Dari
kota ini perjalanan Sang Pengelana Ibn Batutah dimulai: Tanger. Titik tolaknya
adalah Kota Suci Mekkah. Terus melangkah hingga melewati Hindustan dan singgah
di Samudra Pasai-Aceh. Dalam perjalanannya, beberapa kali ia kembali ke Mekkah.
Semua tertuang dalam kitab fenomenal Ar-Rihlah. Perjalanan yang ditempuhnya
berkali lipat dari rute Marcopolo. Enam ratus lima puluh tahun sebelumnya, dari
tempat ini pula Sang Panglima Thariq ibn Ziyad dilahirkan. Kota ini penuh jejak
sejarah. Bahkan Tintin pun sempat mampir ke Tanger.
-------------------------------------------------
Wuuusss… Hembusan udara dingin langsung terasa begitu pintu
hidrolik bus terbuka. Malam belum larut, namun gelap telah pekat sempurna.
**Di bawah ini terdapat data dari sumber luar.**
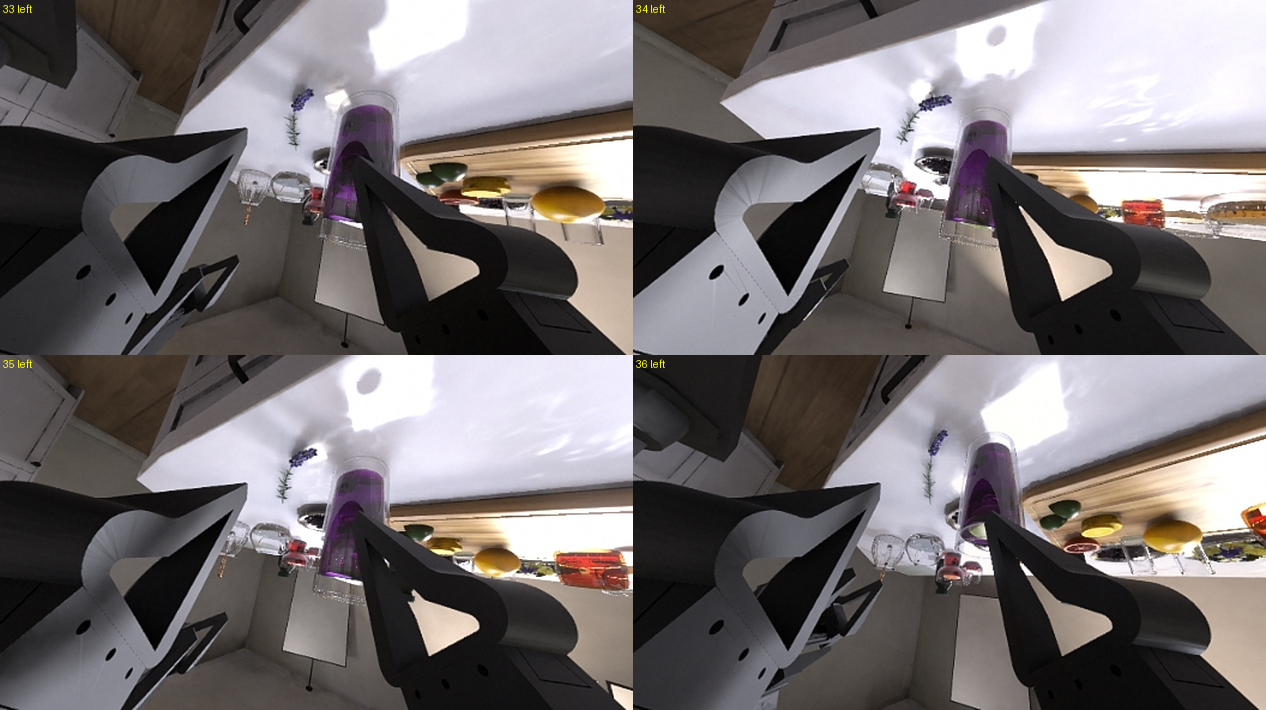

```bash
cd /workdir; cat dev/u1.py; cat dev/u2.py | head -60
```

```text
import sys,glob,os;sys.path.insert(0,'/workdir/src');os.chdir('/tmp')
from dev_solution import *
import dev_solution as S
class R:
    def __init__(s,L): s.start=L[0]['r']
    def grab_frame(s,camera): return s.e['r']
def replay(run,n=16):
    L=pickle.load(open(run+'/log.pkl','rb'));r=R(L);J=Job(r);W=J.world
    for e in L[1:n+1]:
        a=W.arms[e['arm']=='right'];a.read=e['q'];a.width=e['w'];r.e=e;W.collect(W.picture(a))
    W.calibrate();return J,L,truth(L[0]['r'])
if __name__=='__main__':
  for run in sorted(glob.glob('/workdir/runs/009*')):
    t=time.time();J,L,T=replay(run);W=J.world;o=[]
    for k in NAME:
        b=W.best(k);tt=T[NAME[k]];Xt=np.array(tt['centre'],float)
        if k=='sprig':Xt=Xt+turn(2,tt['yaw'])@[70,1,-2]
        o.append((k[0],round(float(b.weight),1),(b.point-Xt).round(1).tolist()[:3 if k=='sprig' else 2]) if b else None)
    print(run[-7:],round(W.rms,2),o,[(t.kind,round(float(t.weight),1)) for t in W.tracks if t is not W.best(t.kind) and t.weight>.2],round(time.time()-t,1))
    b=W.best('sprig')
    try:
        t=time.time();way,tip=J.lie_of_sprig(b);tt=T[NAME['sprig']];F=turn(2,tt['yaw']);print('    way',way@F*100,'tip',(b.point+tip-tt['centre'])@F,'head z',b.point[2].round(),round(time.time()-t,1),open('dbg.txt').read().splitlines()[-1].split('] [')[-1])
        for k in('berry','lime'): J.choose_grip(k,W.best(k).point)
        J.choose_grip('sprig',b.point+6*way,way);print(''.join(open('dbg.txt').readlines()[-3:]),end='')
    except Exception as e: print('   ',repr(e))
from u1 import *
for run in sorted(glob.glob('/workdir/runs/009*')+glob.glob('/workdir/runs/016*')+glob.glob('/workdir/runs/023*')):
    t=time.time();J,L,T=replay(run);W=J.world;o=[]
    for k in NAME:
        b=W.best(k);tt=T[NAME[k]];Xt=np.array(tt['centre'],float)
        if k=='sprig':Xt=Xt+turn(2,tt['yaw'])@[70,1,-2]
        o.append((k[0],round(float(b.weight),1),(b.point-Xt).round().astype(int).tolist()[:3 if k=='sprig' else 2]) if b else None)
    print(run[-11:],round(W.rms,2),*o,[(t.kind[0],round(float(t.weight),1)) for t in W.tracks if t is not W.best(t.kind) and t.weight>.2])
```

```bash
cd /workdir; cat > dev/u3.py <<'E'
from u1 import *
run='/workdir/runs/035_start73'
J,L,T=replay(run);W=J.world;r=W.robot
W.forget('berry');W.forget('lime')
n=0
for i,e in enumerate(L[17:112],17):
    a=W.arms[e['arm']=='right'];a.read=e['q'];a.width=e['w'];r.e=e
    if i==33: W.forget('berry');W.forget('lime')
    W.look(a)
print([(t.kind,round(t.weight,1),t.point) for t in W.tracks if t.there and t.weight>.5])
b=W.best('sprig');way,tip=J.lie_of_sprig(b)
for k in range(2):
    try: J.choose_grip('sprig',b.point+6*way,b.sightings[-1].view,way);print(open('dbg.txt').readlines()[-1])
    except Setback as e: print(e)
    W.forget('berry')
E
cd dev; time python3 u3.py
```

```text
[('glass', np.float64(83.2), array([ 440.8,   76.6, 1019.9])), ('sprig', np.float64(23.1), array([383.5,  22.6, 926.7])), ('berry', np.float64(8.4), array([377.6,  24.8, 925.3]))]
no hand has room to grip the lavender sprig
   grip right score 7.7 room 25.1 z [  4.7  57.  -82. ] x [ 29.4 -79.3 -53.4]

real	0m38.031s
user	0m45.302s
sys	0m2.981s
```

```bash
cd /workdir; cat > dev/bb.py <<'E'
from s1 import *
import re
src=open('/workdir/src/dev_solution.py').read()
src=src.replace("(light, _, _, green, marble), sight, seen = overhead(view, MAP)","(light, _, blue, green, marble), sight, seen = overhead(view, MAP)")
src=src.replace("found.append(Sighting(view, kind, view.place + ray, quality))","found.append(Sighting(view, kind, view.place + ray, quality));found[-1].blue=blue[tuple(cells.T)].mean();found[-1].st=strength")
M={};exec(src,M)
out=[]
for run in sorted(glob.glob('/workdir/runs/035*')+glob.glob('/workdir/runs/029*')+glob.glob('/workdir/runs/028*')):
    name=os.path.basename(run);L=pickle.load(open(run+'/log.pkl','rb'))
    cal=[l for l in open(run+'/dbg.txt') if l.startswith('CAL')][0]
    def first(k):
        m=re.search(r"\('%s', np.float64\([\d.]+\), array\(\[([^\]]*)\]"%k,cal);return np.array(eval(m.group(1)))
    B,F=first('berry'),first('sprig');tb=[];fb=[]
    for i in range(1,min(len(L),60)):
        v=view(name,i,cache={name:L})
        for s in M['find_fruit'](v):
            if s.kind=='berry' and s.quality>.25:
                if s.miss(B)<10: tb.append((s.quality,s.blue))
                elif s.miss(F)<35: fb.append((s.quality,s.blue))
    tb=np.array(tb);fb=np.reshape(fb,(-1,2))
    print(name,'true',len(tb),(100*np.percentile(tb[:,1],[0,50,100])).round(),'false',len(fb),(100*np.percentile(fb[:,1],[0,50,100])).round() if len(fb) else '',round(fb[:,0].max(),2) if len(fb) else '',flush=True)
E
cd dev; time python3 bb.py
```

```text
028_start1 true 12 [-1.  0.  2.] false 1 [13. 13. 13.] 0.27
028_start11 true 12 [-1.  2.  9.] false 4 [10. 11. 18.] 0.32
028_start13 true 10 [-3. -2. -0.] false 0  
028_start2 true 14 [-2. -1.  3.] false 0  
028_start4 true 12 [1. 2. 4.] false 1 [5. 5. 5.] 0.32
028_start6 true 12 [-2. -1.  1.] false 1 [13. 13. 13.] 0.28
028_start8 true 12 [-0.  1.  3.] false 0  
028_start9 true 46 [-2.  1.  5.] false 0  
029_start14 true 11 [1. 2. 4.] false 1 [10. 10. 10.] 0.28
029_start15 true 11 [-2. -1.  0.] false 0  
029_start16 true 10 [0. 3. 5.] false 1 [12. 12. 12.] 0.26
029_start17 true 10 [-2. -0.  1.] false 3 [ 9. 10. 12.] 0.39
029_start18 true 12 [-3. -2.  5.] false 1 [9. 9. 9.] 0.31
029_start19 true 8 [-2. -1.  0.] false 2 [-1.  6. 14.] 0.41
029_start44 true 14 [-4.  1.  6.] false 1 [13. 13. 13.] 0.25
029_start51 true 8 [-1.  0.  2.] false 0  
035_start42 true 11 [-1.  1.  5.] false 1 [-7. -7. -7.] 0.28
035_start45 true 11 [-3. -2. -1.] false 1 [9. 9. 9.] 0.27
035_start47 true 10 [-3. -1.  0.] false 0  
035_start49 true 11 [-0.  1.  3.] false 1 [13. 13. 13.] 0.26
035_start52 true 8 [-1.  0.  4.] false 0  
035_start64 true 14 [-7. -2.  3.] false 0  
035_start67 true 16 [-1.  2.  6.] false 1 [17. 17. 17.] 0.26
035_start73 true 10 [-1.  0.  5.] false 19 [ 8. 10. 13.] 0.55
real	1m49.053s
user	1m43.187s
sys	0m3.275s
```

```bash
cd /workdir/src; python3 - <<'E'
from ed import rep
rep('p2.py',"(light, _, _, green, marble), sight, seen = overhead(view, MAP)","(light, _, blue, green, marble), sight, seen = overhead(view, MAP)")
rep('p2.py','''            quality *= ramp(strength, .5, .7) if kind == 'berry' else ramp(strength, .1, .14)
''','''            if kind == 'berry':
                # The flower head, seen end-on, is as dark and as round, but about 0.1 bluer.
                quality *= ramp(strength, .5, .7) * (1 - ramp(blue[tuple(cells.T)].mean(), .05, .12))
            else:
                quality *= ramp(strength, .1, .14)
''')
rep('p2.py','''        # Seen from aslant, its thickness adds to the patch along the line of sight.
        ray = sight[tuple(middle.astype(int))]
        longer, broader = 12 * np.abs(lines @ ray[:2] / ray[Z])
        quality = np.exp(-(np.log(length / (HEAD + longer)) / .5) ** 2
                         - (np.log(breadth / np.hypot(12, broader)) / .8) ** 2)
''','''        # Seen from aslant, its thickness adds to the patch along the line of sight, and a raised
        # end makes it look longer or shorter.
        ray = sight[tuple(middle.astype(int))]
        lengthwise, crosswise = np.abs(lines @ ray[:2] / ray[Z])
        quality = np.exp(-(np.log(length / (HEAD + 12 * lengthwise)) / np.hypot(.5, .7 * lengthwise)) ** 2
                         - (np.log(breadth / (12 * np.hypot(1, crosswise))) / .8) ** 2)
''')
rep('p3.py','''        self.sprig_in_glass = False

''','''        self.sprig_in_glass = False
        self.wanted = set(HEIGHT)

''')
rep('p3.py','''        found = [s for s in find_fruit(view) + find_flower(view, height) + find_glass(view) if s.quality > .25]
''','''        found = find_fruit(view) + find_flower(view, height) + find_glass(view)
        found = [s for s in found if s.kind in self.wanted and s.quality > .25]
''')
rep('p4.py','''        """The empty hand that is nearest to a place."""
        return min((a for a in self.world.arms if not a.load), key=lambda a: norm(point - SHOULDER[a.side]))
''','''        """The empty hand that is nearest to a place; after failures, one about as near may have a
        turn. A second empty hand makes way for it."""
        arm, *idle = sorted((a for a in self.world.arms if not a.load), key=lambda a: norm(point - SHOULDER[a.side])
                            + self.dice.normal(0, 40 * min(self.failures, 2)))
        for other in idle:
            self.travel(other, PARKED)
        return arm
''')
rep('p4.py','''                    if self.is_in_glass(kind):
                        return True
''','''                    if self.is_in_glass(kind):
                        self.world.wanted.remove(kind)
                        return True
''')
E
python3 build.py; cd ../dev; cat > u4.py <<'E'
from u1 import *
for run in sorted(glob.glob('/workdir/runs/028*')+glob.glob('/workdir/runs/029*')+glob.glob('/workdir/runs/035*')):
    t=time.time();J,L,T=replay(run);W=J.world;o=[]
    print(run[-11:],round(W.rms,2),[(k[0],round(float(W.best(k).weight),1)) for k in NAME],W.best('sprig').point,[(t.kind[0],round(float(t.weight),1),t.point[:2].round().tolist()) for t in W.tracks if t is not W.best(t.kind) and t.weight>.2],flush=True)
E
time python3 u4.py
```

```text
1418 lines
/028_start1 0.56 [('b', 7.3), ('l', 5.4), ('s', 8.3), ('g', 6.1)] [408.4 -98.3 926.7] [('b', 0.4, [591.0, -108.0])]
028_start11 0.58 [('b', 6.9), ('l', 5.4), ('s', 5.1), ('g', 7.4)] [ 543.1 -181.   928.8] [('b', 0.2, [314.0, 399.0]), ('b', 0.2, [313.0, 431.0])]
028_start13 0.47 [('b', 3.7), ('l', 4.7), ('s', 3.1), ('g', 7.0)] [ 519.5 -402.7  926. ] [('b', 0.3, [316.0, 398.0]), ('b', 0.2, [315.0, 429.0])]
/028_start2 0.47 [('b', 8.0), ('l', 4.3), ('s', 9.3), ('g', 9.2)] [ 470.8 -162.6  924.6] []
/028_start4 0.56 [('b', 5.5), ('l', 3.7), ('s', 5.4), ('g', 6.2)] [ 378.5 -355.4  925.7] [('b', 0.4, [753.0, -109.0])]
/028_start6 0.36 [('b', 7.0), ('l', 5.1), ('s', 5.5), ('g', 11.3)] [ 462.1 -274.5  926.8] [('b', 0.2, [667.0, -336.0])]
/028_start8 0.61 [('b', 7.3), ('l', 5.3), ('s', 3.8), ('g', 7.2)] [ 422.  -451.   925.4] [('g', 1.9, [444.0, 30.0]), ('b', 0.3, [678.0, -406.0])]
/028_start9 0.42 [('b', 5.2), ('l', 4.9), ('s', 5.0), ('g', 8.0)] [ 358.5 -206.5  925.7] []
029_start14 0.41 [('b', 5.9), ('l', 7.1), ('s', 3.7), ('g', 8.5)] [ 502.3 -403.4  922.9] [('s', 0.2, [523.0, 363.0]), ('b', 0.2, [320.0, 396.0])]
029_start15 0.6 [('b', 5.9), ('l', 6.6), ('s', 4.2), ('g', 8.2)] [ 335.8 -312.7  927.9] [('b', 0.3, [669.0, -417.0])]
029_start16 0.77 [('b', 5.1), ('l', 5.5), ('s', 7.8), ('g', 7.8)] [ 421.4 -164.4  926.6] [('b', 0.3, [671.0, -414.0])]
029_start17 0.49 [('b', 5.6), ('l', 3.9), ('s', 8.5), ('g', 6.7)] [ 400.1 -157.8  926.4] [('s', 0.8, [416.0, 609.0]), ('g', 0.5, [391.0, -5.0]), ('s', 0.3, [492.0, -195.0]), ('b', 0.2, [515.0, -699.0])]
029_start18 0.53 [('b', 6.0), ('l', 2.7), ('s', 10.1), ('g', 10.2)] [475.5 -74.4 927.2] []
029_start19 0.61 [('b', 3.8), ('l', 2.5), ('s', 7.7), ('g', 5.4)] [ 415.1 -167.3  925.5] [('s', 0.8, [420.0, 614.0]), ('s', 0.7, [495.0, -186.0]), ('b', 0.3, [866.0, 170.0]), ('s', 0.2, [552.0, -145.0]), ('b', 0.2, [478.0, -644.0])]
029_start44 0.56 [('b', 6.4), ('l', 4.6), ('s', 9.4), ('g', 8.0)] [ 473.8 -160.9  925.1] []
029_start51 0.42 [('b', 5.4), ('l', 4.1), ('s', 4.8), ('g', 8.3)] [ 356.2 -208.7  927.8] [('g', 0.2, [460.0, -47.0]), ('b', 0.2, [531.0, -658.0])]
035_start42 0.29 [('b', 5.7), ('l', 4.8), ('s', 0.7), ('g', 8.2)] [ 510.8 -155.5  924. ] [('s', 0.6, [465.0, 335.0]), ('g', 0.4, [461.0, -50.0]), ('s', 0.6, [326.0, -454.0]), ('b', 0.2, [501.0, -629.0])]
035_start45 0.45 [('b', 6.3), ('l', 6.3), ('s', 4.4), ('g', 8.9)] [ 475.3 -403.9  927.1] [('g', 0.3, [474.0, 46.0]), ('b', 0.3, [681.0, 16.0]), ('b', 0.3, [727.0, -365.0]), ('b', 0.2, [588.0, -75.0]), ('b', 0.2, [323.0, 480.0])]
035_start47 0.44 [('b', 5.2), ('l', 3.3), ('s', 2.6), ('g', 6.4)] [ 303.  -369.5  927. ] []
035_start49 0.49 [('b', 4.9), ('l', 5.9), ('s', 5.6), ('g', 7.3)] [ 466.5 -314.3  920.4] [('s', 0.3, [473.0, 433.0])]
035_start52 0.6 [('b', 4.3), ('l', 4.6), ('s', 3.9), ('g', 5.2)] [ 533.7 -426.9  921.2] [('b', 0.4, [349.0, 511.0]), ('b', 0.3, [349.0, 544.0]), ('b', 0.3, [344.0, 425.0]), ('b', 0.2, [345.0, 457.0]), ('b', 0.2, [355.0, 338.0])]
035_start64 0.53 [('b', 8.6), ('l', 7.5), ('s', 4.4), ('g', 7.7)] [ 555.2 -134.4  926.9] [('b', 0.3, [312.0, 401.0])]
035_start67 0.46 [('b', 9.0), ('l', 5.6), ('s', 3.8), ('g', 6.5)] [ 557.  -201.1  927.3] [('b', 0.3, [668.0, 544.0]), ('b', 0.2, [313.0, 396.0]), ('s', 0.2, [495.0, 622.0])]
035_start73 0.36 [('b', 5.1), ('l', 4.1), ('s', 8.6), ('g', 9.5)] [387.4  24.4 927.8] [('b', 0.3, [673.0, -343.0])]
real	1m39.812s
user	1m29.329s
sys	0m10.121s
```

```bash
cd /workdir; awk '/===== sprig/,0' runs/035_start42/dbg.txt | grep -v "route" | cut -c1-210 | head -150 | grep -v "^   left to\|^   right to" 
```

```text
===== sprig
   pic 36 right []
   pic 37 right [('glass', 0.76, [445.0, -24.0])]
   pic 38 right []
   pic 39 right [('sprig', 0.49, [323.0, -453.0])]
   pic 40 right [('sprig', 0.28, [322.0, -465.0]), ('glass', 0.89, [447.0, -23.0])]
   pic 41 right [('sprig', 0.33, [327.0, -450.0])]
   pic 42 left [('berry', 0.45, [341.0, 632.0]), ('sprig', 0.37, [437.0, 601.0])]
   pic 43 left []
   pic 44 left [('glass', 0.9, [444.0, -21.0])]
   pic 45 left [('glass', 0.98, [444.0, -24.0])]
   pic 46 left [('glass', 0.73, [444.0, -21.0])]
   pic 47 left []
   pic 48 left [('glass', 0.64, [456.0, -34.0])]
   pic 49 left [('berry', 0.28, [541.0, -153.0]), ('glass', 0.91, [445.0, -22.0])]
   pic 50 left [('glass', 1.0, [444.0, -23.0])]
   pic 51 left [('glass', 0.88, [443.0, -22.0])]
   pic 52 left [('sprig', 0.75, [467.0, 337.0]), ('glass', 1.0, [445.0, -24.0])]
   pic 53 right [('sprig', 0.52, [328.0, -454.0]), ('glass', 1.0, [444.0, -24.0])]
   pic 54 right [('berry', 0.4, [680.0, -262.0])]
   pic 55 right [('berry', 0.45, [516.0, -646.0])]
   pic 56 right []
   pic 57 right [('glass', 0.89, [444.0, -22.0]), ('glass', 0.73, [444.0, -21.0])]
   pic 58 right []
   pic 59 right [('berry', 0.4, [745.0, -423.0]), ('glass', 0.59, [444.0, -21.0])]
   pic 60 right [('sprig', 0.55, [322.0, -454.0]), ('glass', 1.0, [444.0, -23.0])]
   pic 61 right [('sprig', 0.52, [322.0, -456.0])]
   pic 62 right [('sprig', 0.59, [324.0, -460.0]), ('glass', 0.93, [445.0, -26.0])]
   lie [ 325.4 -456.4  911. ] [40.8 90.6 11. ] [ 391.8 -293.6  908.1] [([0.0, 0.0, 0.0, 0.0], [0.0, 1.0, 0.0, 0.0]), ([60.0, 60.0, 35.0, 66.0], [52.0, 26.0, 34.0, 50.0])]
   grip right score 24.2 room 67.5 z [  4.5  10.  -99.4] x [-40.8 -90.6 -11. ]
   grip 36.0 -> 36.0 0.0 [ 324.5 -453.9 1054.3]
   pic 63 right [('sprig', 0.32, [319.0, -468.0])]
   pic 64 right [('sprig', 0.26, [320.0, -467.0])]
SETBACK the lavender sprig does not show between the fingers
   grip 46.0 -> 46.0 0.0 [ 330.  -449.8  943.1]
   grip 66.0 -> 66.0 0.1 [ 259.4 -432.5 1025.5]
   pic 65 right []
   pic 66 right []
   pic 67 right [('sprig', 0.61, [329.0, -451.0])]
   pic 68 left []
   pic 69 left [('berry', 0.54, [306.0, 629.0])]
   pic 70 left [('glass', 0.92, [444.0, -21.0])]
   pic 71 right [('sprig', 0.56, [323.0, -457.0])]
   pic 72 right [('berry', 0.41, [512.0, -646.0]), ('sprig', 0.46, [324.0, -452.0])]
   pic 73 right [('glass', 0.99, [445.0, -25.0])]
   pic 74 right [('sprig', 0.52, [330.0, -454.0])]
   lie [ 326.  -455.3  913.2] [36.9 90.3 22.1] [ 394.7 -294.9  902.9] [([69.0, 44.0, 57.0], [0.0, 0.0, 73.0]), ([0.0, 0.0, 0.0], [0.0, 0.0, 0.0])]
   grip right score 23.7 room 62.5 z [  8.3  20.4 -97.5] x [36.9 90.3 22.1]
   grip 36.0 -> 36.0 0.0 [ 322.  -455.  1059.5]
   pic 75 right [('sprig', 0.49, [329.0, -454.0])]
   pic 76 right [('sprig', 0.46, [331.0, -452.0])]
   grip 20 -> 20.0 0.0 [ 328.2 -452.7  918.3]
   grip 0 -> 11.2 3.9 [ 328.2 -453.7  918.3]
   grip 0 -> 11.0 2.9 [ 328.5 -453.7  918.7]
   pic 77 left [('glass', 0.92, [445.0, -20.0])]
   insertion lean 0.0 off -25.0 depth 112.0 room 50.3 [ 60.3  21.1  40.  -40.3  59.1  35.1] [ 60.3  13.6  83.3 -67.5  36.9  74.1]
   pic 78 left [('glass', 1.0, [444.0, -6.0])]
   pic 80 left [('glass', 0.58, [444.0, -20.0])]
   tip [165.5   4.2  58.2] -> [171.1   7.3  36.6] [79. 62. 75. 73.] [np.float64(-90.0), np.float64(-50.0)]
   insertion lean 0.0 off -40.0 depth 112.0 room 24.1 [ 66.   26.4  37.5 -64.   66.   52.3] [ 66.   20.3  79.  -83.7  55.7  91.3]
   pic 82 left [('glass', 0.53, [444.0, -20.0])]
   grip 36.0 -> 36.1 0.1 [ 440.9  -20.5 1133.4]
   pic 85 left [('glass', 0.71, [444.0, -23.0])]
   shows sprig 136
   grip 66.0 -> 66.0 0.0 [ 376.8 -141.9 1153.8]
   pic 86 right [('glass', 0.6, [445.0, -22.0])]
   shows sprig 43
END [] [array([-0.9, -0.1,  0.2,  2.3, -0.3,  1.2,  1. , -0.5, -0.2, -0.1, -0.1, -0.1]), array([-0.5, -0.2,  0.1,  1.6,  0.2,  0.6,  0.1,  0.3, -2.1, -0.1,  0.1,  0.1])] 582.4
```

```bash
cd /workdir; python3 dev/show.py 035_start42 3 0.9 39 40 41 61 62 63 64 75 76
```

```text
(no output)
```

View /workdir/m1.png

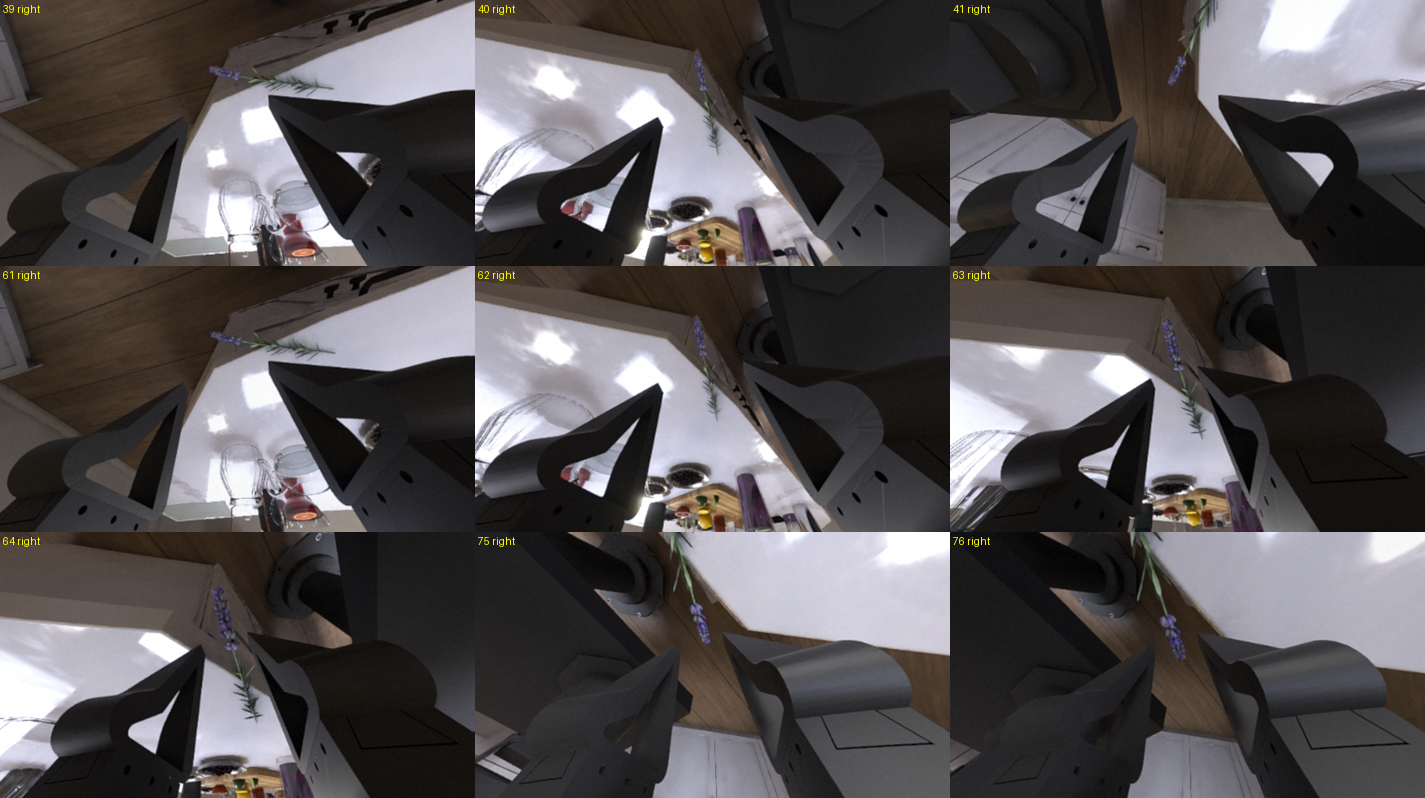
Suara debur ombak terasa sangat dekat. “Sepertinya di depan itu laut, deh,
suara ombaknya deket banget,” cetus
saya pada Lambang. Perjalanan darat dari Fes ke Tanger cukup melelahkan, hampir
lima jam melalui jalan bebas hambatan. Tanger dalam bahasa Prancis, Spanyol dan
Portugis, atau Tanjah dalam bahasa Arab, dan Tangier dalam bahasa Inggris,
adalah kota terakhir di Afrika yang akan kita lalui sebelum menyeberang ke
Eropa melalui selat Gibraltar.
Satu
per satu rombongan turun dari bus. Semua merapatkan jaket sambil berlari kecil
masuk ke dalam hotel. Di lobby hotel udara terasa hangat. Di sudut lobby ada
lemari pajangan yang membuat saya sedikit terkejut, isinya semua hal tentang
Tintin. Komik karya Georges Remi (1907–1983) yang dituliskan menjadi RG (dibaca
Hergé dalam bahasa Perancis) ini dalam salah satu ceritanya sempat mampir ke
Tanger. Tintin à
Tanger, judulnya dalam bahasa Prancis. Pastilah kota ini istimewa, batin saya.
Karena
sudah lapar, saya dan Lambang memutuskan untuk makan malam dulu sebelum masuk
ke kamar. Makanan yang saya suka selama di Maroko adalah roti khubs, semacam roti gandum, tak beragi,
bentuknya gepeng bulat besar. Saat digigit terasa renyah, namun setelah
dikunyah barulah lembut di lidah. Khubs
adalah makanan pokok, ibarat nasi bagi orang Indonesia. Biasanya dihidangkan
dengan cara dipotong-potong menjadi beberapa bagian dengan potongan menyerupai
pizza. Dimakan begitu saja, tanpa lauk apa pun, rasanya sudah nikmat, apalagi disantap
selagi hangat. Hhhmmm… Tak terasa
beberapa potong roti khubs beserta
pelengkapnya telah berpindah ke perut. Saya harus segera beristirahat karena
esok pagi akan melanjutkan perjalanan yang cukup jauh.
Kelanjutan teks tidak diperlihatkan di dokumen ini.